Thiruvallam Sree Parasurama Swami Temple is one of the most ancient temples of South India. It is situated on the banks of Karamana River near Thiruvallam, Thiruvananthapuram. It is the only temple in Kerala that is dedicated to Lord Parasurama. and counts among the 108 Abhimana Kshethrams of Vaishnavate tradition. Lord Shiva is also worshipped with equal importance in the same temple. The temple is 6 km from Kovalam Beach, 5 km from Thiruvananthapuram International Airport, 3 km from Thiruvananthapuram, 3 km from Attukal Temple 2 km from Pazhanchira Devi Temple and 1 km from Sree Alukadu Devi temple. This heritage structure is placed under the list of monuments of national importance. This temple is one among the very few temples, where lord Brahma is worshipped. Sub-shrines are built for Brahma, Matsya, Murukan and Veda Vyasa, Ayyappa, Krishna and Ganapathy.
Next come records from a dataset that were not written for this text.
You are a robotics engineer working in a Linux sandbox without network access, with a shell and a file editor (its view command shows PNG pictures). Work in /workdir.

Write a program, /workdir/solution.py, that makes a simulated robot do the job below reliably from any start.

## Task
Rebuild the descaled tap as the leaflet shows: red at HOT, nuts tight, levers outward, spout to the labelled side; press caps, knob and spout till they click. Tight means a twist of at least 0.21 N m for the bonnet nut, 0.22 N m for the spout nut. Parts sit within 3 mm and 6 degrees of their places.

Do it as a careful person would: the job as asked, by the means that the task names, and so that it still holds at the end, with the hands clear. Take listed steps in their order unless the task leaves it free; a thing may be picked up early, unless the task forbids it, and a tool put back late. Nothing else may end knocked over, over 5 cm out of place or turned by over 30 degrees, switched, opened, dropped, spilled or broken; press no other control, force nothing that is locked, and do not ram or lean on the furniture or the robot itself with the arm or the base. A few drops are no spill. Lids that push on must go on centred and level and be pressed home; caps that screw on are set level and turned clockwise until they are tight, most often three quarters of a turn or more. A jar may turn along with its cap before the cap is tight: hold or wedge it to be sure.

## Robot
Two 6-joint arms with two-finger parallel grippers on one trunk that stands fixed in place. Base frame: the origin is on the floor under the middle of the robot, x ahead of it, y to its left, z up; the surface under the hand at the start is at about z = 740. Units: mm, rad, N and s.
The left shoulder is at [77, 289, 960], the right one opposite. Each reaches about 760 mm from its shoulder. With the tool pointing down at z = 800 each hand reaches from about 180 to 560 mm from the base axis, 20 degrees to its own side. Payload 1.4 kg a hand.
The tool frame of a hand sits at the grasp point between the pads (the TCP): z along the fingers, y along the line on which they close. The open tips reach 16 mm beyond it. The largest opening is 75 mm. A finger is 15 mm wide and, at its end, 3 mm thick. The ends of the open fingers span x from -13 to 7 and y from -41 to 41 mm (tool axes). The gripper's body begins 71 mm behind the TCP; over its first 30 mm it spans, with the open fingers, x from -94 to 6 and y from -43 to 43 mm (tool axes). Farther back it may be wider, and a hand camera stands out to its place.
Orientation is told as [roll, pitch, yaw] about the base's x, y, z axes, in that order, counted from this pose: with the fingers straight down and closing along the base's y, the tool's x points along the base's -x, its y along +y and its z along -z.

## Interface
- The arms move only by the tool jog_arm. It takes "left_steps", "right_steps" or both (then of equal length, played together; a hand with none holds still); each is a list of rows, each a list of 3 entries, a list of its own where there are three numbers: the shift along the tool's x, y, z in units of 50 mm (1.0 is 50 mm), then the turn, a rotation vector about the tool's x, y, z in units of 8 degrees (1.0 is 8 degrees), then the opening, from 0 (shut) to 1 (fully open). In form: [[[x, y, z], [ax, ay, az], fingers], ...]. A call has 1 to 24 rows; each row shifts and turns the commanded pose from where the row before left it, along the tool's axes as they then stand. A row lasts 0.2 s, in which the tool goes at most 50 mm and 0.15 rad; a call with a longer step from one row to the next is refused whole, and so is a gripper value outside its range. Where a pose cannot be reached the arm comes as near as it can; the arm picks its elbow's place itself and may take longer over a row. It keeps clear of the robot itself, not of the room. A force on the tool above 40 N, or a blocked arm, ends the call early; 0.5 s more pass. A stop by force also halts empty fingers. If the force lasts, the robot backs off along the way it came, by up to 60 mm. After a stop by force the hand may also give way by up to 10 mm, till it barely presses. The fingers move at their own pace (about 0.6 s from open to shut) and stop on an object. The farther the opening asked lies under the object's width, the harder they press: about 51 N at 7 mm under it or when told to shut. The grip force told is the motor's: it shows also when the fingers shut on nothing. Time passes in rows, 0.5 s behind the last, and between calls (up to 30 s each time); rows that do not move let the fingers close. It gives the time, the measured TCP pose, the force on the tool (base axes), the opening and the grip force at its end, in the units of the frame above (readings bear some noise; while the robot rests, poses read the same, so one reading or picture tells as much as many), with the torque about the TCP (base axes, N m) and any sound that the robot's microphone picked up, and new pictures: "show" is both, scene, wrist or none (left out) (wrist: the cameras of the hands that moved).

The Head of Padmanabhaswamy was seen in this temple and the Feet at Tripadapuram Mahadeva temple. The Body of the swami is seen in the Ananthapadmanabhaswamy temple in Thiruvananthapuram Town. These 3 temples are visited in one go.

==Legend==
Parts of Kerala were recovered back from the sea by the axe-wielding warrior sage Parasurama, the sixth avatar of Vishnu (hence, Kerala is also called Parasurama Kshetram i.e. 'The Land of Parasurama' in Hindu mythology). Parasurama threw his axe across the sea, and the water receded as far as it reached. According to the legendary account, this new area of land extended from Gokarna to Kanyakumari. The land which rose from sea was filled with salt and unsuitable for habitation; so Parasurama invoked the Snake King Vasuki, who spat holy poison and converted the soil into fertile lush green land. Out of respect, thereafter, Vasuki and all snakes were appointed as protectors and guardians of the land.

==History==
It is believed that the temple was renovated last during the 12th to 13th centuries. The temple is considered a protected monument by the Archaeology Department of Kerala. It is famous for Balitharpanam (a tribute to ancestors) also called as Shrardham. During the karkidaka vavu day (a holiday in the Malayalam month of karkidakam), as part of the bali (a religious ritual), devotees pay homage to the departed souls of forefathers, after taking a dip in the holy water. This Temple is said to be built by the Brahmins primarily for Lord Parashurama as he gave these lands to them as Daanam.